Alberto Stefani –  Presidente della Regione del Veneto per la coalizione del centrodestra

Zaia salva la Lega. Eletto il leghista Alberto Stefani alla presidenza della Regione. Fratelli d’Italia cresce in percentuale e seggi. Cresce in misura minore anche Forza Italia

La forte flessione nell’affluenza al voto -16,5%  è un segnale d’allarme che deve preoccupare tutti  

Il Centro Destra si riconferma alla guida del Veneto eleggendo il giovane Presidente Alberto Stefani. La scarsa affluenza alle urne penalizza la maggioranza uscente, che registra la riduzione del numero dei propri rappresentanti in laguna. Infatti, rispetto ai quaranta (40) del 2020, la perdita è secca, meno sette (-7) consiglieri. Probabilmente, trentatré (33) saranno i neo-eletti nel centro-destra, restando invariato il totale da ripartire, 49 scranni con vista sul Canal Grande.

Il Centro Sinistra allargato incrementa in consenso e consiglieri rispetto al 2020 (+4).  Le forze alternative potranno contare su quattordici (14) consiglieri anziché i dieci (10) del 2020.   È questo un elemento non solo per la dialettica consiliare dentro Palazzo Ferro Fini versus Palazzi Balbi sede della Giunta Regionale, ma perché l’opposizione sarà in grado di mettere sotto scacco la maggioranza proponendo (se del caso imponendo)  la convocazione obbligatoria di sedute consiliari al fine di discutere argomenti che interessano la società civile, il tessuto produttivo e i cittadini veneti. Il Presidente e gli Assessori non potranno più disertare le “chiamate” della minoranza, snobbandola come spesso ha fatto dal Luca Zaia, se richiesti dovranno essere presenti rispondendo di ciò che stanno facendo, non fanno, oppure hanno omesso di fare.

La new entry è Riccardo Szumski, leader del movimento “Resistere Veneto” con due seggi (+2), la vera sorpresa di queste  elezioni. E’  un medico radiato dall’Ordine, vicino alle posizioni dei No-Vax, ex militante leghista che, per sua stessa ammissione, si colloca politicamente in posizione alla destra della maggioranza uscente. Szumski è stato  sindaco di Santa Lucia di Piave,  è conosciuto per le sue iniziative “venetiste”, dall’uso del dialetto negli atti comunali al costante contrasto verso le celebrazioni civili nazionali.
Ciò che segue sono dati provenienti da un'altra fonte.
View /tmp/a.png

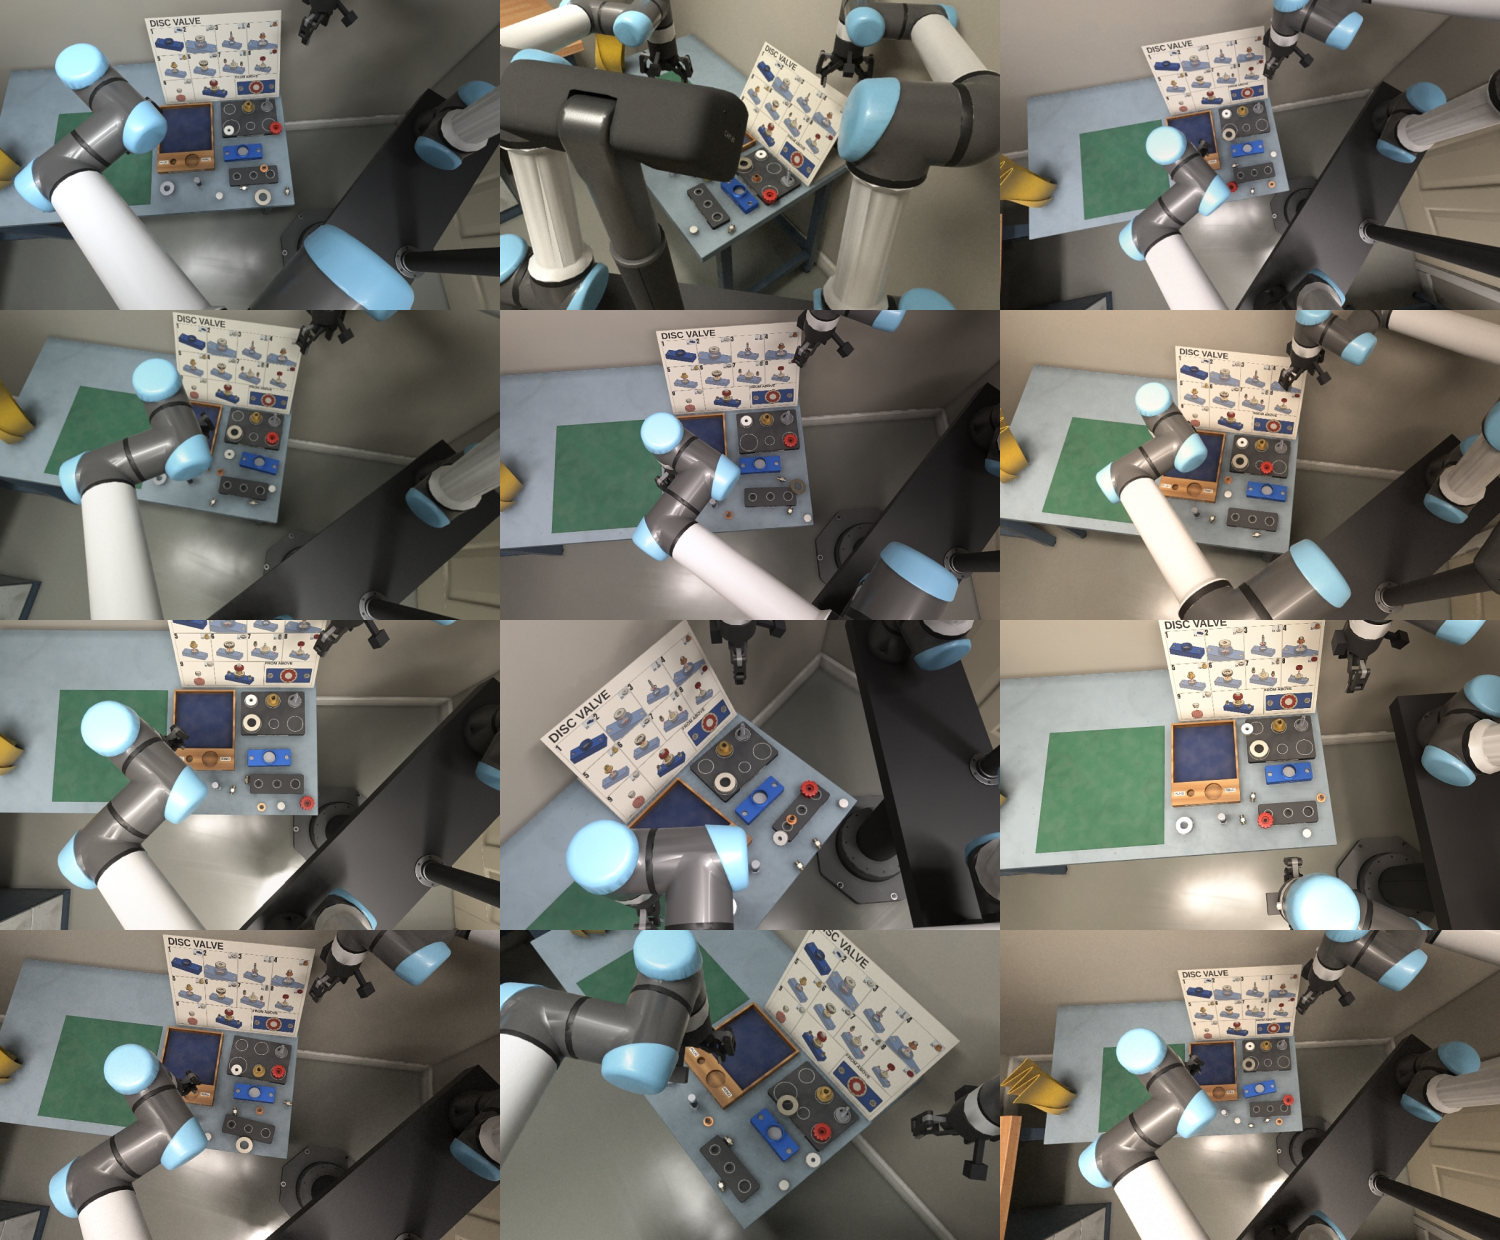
Il marcato calo della partecipazione al voto in Veneto, meno 16.5%, è un forte campanello d’allarme che deve  preoccupare tutte le forze politiche in campo. La decrescita infelice è, comunque,  una tendenza nazionale che ha riguardato tutte e tre le regioni andate al voto. In media nazionale si è registrato un calo generalizzato,  nel 2020 l’affluenza media era stata del 57.6% nel 2025. 43.6 %.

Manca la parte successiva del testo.